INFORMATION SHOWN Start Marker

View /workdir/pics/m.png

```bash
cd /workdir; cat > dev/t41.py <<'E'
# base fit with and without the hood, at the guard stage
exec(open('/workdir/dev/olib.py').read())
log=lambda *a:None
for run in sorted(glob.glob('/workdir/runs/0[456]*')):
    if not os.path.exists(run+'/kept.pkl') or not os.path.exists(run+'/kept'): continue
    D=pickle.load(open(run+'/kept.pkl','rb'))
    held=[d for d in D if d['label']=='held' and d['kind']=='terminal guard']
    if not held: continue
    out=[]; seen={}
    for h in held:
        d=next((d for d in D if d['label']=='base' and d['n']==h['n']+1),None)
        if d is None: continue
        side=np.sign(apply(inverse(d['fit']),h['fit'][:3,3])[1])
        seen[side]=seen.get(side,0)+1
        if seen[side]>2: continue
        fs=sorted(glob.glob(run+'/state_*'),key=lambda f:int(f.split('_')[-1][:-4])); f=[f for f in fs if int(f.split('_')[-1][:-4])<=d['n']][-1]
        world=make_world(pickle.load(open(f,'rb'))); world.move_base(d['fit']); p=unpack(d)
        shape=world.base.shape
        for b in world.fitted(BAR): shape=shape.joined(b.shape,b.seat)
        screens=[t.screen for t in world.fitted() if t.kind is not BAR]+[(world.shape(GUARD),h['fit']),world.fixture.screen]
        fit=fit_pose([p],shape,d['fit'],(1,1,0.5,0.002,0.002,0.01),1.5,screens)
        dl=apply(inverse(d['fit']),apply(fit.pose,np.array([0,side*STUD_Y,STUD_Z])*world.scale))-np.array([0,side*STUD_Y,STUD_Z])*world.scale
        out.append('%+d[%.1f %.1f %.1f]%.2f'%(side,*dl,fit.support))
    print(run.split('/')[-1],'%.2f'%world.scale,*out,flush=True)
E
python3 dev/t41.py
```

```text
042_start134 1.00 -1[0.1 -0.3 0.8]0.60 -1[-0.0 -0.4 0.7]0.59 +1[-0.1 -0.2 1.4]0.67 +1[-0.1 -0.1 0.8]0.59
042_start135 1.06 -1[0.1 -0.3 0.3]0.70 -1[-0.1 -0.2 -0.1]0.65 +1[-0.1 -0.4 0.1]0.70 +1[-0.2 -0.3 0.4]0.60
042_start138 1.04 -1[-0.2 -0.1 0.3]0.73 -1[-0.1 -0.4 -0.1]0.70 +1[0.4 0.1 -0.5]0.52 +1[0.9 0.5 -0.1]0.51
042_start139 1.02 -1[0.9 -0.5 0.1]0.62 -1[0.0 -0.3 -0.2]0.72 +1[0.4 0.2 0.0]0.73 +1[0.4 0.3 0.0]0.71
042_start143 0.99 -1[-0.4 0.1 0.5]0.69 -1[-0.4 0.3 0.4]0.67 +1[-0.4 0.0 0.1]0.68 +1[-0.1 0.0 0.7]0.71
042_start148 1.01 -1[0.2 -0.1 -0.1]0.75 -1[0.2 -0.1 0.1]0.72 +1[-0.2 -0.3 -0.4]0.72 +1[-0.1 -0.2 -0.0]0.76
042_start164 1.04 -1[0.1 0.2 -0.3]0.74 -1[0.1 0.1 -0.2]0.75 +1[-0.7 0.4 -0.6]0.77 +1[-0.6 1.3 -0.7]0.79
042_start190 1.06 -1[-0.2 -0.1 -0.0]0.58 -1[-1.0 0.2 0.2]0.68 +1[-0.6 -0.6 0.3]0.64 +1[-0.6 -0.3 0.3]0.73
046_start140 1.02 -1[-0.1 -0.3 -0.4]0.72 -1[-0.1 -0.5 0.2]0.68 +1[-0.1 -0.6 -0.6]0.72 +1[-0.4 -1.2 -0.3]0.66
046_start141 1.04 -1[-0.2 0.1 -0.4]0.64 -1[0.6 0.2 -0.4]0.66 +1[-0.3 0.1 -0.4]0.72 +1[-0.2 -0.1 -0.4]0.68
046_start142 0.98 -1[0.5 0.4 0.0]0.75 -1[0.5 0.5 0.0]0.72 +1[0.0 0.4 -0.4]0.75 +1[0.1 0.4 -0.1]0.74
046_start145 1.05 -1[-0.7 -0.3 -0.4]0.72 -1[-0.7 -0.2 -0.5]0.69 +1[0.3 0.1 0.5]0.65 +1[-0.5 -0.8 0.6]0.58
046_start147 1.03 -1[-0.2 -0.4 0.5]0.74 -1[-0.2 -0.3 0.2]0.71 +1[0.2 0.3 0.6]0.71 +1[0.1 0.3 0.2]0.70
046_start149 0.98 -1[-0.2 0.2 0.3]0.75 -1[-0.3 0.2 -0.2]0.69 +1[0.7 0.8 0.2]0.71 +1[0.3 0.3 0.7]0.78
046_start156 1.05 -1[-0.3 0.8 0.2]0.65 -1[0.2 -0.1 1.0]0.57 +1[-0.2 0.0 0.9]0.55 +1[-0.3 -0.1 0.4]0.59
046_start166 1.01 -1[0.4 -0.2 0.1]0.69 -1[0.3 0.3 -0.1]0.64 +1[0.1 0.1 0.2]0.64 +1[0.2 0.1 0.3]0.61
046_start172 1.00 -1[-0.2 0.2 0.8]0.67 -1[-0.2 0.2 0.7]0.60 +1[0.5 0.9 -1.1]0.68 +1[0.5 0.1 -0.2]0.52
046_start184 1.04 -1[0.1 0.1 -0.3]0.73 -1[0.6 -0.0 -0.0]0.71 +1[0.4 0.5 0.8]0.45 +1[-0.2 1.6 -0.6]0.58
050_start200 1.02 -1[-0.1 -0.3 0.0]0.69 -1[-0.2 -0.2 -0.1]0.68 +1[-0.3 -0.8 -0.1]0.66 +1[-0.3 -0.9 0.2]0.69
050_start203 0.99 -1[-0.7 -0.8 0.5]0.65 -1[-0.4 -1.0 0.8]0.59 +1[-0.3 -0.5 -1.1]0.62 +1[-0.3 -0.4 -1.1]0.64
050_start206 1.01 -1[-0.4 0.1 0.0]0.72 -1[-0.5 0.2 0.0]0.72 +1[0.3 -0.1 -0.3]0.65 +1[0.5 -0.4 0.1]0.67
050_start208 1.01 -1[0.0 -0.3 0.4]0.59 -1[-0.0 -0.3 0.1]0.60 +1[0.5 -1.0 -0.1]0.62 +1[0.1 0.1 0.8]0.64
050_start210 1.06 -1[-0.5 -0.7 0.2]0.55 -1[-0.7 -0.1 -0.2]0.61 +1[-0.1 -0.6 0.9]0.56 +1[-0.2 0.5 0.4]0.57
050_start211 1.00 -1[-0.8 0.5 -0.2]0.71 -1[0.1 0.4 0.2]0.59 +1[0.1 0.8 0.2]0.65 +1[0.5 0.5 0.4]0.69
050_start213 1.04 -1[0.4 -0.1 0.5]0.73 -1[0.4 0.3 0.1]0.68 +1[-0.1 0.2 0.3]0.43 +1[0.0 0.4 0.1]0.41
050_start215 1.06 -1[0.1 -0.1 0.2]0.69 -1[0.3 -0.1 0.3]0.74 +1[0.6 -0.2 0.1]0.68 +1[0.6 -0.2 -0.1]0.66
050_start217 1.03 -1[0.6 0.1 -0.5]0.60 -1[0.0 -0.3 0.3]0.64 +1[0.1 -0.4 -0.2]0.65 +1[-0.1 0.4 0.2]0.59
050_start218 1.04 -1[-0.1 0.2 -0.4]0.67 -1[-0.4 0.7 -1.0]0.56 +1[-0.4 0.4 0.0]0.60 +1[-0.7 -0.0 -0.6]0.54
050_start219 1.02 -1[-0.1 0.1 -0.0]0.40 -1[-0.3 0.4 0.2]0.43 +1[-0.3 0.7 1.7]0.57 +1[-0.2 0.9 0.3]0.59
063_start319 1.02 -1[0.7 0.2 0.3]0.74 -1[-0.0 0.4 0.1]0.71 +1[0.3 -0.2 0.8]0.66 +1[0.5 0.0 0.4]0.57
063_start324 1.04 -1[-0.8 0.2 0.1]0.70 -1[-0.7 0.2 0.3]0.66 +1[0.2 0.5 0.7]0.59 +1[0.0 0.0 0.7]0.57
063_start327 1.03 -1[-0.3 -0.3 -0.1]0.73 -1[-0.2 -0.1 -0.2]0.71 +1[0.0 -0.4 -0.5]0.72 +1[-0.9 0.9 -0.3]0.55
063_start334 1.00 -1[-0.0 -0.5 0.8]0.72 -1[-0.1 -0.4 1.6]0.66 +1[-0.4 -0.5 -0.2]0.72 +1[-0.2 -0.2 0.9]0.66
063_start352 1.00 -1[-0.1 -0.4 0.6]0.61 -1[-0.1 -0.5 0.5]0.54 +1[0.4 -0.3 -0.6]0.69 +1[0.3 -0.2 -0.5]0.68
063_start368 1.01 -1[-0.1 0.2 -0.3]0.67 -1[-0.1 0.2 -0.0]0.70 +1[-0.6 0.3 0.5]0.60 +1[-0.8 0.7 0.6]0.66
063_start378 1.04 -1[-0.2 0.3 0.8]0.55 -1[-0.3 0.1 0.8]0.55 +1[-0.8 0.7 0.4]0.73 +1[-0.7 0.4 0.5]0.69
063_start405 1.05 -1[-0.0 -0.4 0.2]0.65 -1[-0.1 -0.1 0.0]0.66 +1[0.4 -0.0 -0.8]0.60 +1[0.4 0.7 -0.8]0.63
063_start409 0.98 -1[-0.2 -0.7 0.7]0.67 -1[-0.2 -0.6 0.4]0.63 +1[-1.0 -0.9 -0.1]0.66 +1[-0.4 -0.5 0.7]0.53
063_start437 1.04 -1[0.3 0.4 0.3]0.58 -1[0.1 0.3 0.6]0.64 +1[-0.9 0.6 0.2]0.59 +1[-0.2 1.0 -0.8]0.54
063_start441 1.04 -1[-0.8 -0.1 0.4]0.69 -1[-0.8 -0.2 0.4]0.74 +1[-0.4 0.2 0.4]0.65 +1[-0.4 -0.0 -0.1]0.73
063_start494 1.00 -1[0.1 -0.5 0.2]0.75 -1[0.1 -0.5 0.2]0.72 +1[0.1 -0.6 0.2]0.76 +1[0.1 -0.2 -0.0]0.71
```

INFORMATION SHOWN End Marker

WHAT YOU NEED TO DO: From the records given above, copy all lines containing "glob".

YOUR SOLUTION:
for run in sorted(glob.glob('/workdir/runs/0[456]*')):
        fs=sorted(glob.glob(run+'/state_*'),key=lambda f:int(f.split('_')[-1][:-4])); f=[f for f in fs if int(f.split('_')[-1][:-4])<=d['n']][-1]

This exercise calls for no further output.